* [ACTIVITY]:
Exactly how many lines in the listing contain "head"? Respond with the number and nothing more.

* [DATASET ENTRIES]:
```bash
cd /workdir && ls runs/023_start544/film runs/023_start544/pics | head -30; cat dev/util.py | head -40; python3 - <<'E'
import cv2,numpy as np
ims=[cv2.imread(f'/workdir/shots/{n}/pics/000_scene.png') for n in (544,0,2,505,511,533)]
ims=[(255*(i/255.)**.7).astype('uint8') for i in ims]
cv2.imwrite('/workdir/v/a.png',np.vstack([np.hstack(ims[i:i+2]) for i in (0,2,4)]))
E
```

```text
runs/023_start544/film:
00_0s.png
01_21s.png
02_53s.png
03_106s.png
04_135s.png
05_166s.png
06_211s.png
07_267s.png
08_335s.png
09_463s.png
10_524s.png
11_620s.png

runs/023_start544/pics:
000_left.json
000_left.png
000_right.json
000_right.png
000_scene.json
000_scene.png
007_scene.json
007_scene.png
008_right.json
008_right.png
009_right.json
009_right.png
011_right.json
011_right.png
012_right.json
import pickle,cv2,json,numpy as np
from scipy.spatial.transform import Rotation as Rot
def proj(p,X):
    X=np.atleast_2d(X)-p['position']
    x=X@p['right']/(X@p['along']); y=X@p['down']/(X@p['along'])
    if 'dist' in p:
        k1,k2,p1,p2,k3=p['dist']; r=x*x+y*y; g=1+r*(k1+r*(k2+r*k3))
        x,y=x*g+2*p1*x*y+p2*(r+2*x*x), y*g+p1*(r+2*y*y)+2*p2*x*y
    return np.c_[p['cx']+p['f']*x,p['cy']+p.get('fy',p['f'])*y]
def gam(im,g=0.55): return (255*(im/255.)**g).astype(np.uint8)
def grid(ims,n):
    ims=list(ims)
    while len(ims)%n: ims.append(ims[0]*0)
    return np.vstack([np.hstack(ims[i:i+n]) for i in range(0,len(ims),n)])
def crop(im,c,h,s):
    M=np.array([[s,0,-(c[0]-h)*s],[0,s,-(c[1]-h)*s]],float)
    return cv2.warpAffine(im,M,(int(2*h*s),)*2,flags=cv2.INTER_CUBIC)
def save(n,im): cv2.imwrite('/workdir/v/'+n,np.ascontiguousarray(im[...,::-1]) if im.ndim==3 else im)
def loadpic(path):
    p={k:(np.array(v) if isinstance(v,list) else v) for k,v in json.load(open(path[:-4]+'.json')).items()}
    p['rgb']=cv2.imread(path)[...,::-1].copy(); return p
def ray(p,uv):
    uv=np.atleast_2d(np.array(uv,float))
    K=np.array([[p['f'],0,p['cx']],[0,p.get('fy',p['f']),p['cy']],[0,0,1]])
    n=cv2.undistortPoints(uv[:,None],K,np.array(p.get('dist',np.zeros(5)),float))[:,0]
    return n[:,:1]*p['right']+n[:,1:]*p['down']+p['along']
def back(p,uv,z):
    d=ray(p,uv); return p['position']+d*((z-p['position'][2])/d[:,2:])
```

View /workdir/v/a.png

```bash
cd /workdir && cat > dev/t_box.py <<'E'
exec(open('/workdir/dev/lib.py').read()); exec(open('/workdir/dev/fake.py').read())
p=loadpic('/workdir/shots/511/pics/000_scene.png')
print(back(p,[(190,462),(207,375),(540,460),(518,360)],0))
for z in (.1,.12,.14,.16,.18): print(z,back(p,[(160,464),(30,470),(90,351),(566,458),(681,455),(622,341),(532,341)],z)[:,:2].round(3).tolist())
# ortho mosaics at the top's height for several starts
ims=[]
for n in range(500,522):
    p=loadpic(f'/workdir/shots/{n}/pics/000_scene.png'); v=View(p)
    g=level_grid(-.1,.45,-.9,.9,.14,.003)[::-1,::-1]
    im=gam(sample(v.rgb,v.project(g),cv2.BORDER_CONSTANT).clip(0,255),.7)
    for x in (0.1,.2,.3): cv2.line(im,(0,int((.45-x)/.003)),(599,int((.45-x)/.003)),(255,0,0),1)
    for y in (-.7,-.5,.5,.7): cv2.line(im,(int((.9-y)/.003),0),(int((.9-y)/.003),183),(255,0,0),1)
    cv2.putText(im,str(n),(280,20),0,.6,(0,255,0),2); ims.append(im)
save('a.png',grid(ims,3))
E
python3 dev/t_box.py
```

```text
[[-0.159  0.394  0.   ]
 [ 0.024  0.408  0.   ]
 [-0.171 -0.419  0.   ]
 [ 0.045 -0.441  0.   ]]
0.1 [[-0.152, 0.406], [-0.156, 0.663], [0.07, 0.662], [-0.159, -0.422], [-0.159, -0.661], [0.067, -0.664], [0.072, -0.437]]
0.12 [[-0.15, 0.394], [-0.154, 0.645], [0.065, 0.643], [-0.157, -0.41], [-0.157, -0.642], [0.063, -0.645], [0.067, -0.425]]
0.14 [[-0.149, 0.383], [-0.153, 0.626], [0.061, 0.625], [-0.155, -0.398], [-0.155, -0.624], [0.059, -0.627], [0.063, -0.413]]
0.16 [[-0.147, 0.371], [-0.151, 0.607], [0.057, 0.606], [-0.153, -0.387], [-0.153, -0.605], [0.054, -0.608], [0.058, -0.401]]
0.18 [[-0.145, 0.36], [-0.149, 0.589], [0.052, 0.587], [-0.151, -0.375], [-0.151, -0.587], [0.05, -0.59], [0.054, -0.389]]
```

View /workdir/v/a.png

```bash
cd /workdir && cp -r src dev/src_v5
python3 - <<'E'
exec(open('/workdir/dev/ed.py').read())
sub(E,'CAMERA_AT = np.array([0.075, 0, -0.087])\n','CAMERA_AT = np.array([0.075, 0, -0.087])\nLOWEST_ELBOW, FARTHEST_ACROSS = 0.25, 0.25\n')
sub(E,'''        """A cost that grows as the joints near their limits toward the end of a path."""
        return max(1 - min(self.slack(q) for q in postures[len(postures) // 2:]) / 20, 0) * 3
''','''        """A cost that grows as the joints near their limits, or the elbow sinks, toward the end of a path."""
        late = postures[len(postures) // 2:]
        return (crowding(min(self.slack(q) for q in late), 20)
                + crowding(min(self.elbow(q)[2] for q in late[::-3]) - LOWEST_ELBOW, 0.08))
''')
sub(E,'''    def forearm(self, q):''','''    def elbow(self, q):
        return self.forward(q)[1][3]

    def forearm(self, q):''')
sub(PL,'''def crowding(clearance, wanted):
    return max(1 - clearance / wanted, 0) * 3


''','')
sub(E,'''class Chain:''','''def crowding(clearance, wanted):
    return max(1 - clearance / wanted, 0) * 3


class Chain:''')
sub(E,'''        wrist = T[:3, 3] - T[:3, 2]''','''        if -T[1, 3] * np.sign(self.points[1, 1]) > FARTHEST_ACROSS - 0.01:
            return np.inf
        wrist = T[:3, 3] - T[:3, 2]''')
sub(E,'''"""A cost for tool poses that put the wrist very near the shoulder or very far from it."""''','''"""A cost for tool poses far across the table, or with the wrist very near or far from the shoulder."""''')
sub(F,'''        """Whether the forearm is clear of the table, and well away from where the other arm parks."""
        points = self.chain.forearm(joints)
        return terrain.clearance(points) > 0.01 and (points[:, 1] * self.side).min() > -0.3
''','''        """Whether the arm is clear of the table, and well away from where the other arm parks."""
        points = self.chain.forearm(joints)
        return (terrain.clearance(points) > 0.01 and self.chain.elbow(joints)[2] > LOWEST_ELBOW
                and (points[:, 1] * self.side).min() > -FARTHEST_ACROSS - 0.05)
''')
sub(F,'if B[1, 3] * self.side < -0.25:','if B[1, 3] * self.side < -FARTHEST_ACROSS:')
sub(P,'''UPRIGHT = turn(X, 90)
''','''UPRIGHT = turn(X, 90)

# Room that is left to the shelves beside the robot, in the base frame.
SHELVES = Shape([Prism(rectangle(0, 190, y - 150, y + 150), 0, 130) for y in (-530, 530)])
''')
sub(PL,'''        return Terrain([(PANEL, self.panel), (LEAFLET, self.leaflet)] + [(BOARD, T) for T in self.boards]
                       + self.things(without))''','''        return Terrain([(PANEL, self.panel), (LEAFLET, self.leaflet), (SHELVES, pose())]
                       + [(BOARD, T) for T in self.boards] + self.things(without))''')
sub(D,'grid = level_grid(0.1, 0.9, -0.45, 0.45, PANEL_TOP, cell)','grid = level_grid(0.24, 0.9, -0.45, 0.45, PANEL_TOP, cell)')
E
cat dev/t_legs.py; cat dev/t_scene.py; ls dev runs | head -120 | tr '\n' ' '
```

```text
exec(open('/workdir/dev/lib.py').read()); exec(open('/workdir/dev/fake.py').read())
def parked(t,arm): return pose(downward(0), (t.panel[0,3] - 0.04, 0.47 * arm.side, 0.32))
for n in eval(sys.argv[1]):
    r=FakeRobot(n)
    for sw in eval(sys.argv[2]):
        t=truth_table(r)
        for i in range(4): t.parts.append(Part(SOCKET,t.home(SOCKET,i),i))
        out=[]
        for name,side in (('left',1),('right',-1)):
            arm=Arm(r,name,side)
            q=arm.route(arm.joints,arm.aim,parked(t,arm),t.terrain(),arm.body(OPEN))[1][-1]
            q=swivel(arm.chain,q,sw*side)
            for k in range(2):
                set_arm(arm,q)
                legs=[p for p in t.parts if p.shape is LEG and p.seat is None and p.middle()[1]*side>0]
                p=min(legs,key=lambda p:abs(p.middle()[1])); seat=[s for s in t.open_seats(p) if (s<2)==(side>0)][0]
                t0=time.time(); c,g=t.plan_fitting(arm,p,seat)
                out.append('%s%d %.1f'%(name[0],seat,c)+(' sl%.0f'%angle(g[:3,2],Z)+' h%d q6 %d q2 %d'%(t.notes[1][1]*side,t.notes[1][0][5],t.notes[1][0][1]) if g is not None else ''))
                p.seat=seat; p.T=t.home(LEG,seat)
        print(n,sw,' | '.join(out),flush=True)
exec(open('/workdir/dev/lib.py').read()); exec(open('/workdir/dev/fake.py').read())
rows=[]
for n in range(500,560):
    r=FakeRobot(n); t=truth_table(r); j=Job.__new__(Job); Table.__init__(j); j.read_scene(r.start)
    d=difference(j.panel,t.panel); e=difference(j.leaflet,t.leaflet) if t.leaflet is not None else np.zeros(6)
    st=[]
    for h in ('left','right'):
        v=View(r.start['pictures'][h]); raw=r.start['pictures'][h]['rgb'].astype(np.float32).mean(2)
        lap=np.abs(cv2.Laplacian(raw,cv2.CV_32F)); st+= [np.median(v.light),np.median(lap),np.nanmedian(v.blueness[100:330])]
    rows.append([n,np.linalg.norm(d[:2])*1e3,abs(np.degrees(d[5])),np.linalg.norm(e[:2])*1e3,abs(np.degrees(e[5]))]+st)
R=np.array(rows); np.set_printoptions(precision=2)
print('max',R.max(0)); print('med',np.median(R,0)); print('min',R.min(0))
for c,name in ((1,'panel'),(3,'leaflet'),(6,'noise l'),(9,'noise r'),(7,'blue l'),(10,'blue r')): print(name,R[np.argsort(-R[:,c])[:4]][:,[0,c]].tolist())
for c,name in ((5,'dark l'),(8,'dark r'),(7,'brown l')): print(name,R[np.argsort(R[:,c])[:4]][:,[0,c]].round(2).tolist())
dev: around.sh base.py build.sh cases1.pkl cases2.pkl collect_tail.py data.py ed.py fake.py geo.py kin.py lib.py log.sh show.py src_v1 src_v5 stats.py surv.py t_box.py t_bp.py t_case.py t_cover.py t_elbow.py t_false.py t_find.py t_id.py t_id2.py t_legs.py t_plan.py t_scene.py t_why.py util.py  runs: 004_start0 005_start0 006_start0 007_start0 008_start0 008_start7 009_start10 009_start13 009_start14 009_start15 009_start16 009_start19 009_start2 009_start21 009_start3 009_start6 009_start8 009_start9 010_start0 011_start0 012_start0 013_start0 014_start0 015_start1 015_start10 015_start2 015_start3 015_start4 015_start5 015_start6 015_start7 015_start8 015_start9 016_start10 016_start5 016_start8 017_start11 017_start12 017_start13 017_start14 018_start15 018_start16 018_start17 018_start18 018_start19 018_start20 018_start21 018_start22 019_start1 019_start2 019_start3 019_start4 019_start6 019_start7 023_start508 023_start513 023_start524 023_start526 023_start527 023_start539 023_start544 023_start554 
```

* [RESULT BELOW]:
2